The group is involved in fundamental as well as applied research in photonics, from waveguide technology to circuit design, from industry applications to new concepts in the field of communication (fiber and free space), sensing, circuit control, testing and photonic computing.
Activities range from numerical analysis to experimental characterizations to fabrication in clean room. The group works in a multidisciplinary scenario merging photonics with electronics, control systems, computer science, machine learning, ….
We have different open positions for master thesis on various topics:
- Programmable Photonic Circuits
- Photonic computing
- Wireless optics and microwave photonics
- Photonic sensors and LIDAR
- Photonic MEMS
- Photonics for quantum systems
- Silicon (oxy)carbide technology, waveguides and passive/active devices conception and fabrication
- Testing techniques and tools for volume and on-wafer level
- Electronics and algorithms for circuit control
- Micro and nano fabrication in clean room (Polifab)

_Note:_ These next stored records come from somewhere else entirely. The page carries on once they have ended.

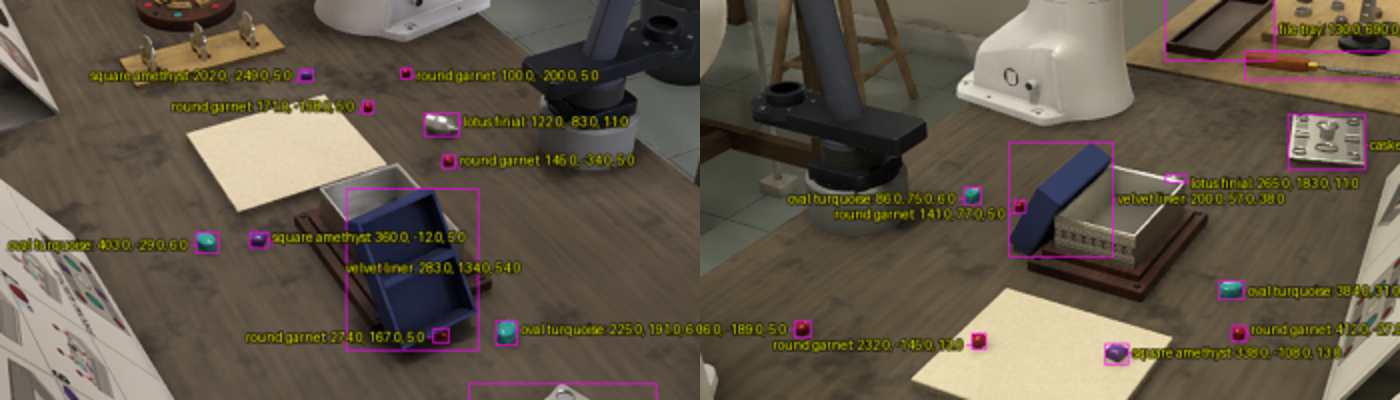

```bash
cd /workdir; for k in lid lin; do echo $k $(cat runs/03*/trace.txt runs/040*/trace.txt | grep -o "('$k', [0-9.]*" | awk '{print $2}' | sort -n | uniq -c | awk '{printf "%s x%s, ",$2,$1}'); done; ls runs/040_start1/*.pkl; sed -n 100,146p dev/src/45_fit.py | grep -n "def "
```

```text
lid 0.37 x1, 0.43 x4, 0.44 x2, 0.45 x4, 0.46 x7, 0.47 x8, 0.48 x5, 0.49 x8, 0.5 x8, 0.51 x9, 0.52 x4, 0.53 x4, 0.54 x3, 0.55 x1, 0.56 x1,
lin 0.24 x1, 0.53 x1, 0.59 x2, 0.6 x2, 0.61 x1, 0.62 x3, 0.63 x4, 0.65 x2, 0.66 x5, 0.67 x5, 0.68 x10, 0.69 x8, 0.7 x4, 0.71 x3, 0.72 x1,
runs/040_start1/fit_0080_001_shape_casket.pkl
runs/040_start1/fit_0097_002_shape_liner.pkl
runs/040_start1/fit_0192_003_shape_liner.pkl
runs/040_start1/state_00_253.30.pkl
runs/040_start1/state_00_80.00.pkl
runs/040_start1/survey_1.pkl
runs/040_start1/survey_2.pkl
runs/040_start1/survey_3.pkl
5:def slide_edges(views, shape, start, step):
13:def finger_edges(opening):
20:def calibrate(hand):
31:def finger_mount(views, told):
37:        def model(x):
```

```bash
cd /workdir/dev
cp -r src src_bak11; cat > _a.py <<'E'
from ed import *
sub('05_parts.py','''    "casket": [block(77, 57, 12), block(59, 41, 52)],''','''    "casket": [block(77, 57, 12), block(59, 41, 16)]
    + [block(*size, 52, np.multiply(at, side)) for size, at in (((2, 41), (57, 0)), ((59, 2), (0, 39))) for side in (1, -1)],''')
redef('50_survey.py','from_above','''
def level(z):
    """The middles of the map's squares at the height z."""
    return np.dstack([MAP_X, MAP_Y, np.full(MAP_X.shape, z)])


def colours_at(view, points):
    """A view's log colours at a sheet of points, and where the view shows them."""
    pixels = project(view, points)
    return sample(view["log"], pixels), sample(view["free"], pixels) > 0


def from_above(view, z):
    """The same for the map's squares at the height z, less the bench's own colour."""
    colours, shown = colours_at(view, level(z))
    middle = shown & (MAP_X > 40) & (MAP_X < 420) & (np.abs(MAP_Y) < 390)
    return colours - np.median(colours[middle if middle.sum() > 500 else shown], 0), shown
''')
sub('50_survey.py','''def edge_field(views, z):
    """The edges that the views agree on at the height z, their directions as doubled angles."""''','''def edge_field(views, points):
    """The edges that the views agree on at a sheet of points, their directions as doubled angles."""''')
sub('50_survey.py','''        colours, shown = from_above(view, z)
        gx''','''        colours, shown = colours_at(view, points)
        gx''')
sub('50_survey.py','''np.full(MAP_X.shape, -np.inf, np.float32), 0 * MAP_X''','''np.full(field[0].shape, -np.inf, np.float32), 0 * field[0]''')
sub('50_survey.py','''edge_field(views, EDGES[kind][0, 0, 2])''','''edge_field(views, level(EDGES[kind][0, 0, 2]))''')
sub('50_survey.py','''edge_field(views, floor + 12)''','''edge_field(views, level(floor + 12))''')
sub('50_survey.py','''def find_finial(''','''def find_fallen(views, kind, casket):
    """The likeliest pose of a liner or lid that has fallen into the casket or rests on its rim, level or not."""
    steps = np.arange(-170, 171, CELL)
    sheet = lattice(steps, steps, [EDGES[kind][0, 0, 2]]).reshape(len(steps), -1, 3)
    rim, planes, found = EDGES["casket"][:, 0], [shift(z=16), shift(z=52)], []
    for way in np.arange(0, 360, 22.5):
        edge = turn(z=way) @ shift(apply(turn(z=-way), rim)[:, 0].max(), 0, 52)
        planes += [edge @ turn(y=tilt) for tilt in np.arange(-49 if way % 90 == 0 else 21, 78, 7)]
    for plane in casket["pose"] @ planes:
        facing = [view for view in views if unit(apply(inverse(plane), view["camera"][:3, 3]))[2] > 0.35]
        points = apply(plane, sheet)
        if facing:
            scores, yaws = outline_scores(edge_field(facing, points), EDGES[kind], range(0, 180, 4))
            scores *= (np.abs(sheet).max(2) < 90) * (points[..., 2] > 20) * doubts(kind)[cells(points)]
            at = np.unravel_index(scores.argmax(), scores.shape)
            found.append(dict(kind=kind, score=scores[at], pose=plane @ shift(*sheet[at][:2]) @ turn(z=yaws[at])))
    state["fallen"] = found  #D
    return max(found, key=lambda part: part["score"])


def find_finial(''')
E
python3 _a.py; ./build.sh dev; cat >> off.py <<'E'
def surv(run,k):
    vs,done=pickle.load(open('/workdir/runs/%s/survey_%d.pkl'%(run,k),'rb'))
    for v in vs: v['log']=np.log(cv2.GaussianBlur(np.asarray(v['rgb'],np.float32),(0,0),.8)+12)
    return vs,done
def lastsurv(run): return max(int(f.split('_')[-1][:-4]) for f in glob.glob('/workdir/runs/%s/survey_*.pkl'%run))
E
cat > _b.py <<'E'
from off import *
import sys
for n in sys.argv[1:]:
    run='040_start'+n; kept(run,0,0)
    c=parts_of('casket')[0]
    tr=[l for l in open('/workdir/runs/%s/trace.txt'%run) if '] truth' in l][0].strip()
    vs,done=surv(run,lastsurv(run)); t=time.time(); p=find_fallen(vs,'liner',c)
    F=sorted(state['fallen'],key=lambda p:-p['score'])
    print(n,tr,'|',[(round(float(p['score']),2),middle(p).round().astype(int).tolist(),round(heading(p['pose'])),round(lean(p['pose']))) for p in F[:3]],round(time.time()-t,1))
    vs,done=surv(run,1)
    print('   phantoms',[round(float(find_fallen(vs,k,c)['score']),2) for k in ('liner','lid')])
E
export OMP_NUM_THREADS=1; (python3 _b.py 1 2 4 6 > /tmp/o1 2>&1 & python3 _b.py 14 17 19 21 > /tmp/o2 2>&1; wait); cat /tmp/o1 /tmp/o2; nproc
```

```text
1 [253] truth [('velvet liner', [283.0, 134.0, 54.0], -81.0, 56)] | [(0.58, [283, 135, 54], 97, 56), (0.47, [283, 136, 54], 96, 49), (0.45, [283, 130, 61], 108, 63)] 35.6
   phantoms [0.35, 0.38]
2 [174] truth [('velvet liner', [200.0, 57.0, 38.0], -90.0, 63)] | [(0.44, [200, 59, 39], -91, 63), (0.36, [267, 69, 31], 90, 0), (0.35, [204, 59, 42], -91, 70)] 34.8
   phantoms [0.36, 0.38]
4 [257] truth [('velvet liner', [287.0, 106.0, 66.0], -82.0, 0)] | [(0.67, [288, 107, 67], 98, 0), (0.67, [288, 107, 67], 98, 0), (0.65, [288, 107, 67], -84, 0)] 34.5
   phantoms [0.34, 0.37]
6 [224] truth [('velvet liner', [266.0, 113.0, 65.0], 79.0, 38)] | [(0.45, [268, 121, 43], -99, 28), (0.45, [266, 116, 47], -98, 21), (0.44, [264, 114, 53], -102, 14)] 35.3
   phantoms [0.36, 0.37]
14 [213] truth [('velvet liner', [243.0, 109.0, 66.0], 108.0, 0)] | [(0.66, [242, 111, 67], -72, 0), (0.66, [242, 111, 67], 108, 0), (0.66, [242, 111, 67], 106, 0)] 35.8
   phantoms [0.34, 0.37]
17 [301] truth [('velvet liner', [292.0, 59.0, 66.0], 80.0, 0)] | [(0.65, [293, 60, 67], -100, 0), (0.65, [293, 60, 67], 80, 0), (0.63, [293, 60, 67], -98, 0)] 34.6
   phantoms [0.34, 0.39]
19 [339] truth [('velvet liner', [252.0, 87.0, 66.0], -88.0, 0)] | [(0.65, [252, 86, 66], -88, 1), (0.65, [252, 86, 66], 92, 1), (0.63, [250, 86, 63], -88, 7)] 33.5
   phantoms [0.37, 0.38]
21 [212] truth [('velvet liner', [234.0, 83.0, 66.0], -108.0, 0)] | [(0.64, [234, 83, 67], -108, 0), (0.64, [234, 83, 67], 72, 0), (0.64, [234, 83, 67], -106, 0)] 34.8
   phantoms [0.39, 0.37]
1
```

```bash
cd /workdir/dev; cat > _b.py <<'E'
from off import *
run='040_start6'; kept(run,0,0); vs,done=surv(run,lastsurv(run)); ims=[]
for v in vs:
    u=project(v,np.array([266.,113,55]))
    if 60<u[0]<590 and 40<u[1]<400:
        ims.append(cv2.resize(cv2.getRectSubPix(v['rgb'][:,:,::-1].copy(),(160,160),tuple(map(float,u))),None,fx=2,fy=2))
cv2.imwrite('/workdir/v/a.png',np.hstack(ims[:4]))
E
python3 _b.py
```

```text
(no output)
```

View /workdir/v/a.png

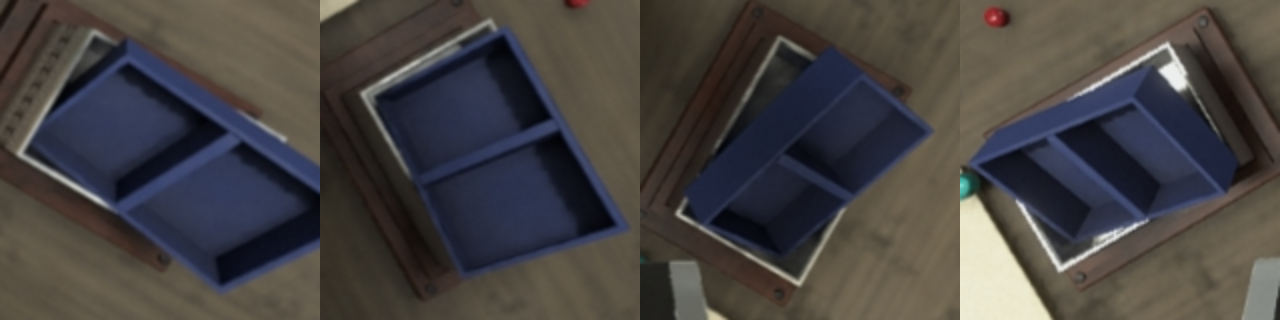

Students interested in a thesis activity with us should have some background in one of the following areas: photonics, telecommunication, electronics, RF systems, electromagnetism and physics, material science, engineering, control systems, computer science.
About us
https://photonics.deib.polimi.it
https://www.polifab.polimi.it
If you are interested or require more information contact andrea.melloni@polimi.it and francesco.morichetti@polimi.it.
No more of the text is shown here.